On 2012-04-04, Peter Farmer <[email protected]> wrote:
> Hi All,
>
> I have the following OpenBSD multi-tenant firewall setup:
>
>                            |
> +-----+---------------+----+----+---------------+---+
>|     |   vlan10      |    |    |    vlan11     |   |
>|     | 195.188.200.a |--(em0)--| 195.188.201.a |   |
>|     | 195.188.200.b |         | 195.188.201.b |   |
>|     |   rdomain 1   |         |   rdomain 2   |   |
>|     +---------------+         +---------------+   |
>|                                                   |
>|     +---------------+         +---------------+   |
>|     |    vlan160    |         |    vlan161    |   |
>|     |  10.1.160.1   |--(em1)--|  10.1.160.1   |   |
>|     |  rdomain 160  |    |    |  rdomain 161  |   |
> +-----+---------------+----+----+---------------+---+
>                            |
>
> vlan10 and vlan11 represent the PUBLIC side of the firewall and each
> vlan has a separate rdomain. A customer could be assigned IP addresses
> from both vlan10 and vlan11. Traffic from vlans 160 and 161 is then
> natted out of vlan10 and vlan11 using pf rules (and vice-verse, with
> some tagging). vlan160 and vlan161 represent the customer side of the
> firewall, ip addresses on this side can only be rfc1918, but can be
> the same subnets in each vlan (hence separate rdomains). What I'd like
> to be able to do is queue traffic as it leaves the firewall, both
> north and south, but I'm unsure as to where to enable altq.

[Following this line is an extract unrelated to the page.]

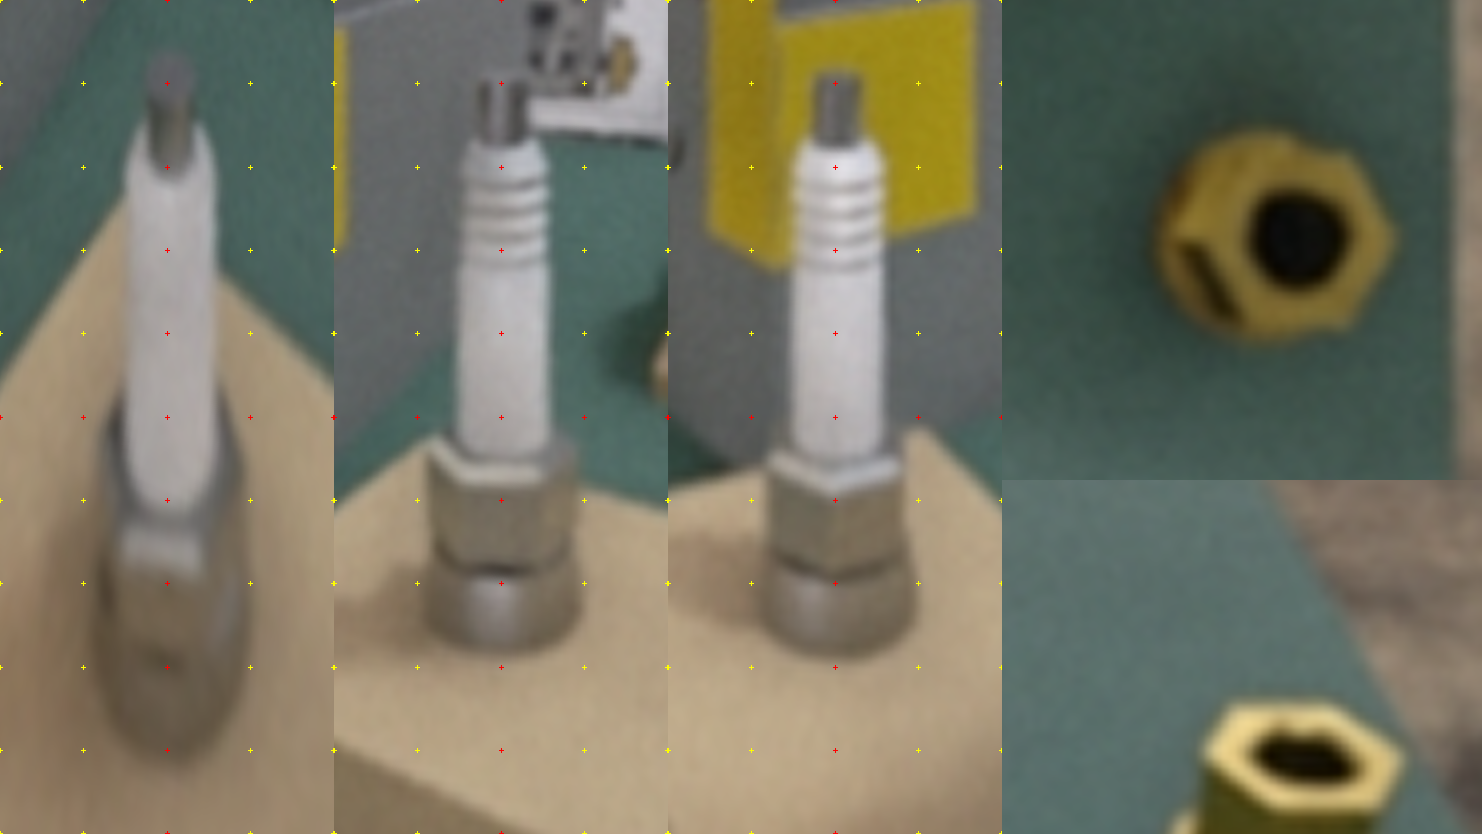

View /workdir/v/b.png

Should I
> do:
>
> # "out" being out of em0
> altq on em0 cbq bandwidth 300Mb queue { INT_em0, queue1_out, queue2_out }
> queue INT_em0 bandwidth 100Mb cbq(default)
> queue queue1_out bandwidth 100Mb cbq(ecn)
> queue queue2_out bandwidth 100Mb cbq(ecn)
>
> # Using pass in to keep state for packets coming back out of vlan10
> pass in on vlan10 from any to 195.188.200.a queue queue1_out
> pass in on vlan10 from any to 195.188.200.b queue queue2_out
>
> # "in" being out of em1
> altq on em1 cbq bandwidth 300Mb queue { INT_em1, queue1_in, queue2_in }
> queue INT_em1 bandwidth 100Mb cbq(default)
> queue queue1_in bandwidth 100Mb cbq(ecn)
> queue queue2_in bandwidth 100Mb cbq(ecn)
>
> # Using pass in to keep state for packets coming back out of vlan160 or 
> vlan161
> pass in on vlan160 from any to any queue queue1_in
> pass in on vlan160 from any to any queue queue2_in
>
>
>
> or should I do:
>
> altq on vlan10 cbq bandwidth 300MB queue { INT_vlan10, queue1_out, queue2_out 
> }
> queue INT_vlan10 bandwidth 100Mb cbq(default)
> queue queue1_out bandwidth 100Mb cbq(ecn)
> queue queue2_out bandwidth 100Mb cbq(ecn)
>
> # Using pass in to keep state for packets coming back out of vlan10
> pass in on vlan10 from any to 195.188.200.a queue queue1_out
> pass in on vlan10 from any to 195.188.200.b queue queue2_out
>
> # "in" being out of vlan160
> altq on vlan160 cbq bandwidth 100Mb queue { INT_vlan160 }
> queue INT_vlan160 bandwidth 100Mb cbq(default)
>
> # Using pass in to keep state for packets coming back out of vlan160 or 
> vlan161
> pass in on vlan160 from any to any queue queue1_in
> pass in on vlan160 from any to any queue queue2_in
>
>
> With altq statements for each vlan interface.
>
> Ideally I'd want to do altq on the vlan parent interface.
>
>
> Thanks,
>
> Peter
>
>

not got time to consider everything here, but generally:

- where possible, queue on the physical interface rather than a
virtual one (vlan/pppoe/etc)

- you generally do not want separate queue names for inbound and
outbound, otherwise it is easy to get traffic in the wrong queues
depending on whether state was created from an incoming or an
outgoing connection. just use the same queue name on multiple
interfaces, e.g.

+-- -- -- -- --
| altq on em0 cbq bandwidth 300Mb queue { INT, queue1, queue2 }
| altq on em1 cbq bandwidth 300Mb queue { INT, queue1, queue2 }
| 
| queue INT bandwidth 100Mb cbq(default)
| queue queue1 bandwidth 100Mb cbq(ecn)
| queue queue2 bandwidth 100Mb cbq(ecn)
+-- -- -- -- --

if you require different parameters for each interface you can do
something like this:

+-- -- -- -- --
| altq on em0 cbq bandwidth 300Mb queue { INT, queue1, queue2 }
| altq on em1 cbq bandwidth 250Mb queue { INT, queue1, queue2 }
| 
| queue INT bandwidth 100Mb cbq(default)
| queue queue1 on em0 bandwidth 100Mb cbq(ecn)
| queue queue1 on em1 bandwidth 50Mb cbq(ecn)
| queue queue2 bandwidth 100Mb cbq(ecn)
+-- -- -- -- --

i find it more straightforward to decouple queue configuration
from filtering rules, so i use "match" to assign traffic to queues.
this allows things like "match to port 25 queue {slow}" or "match
from $somehost queue {somehost}" / "match to $somehost queue
{somehost}" at the top of the ruleset, and then have a separate
set of pass/block rules which don't need to consider queueing.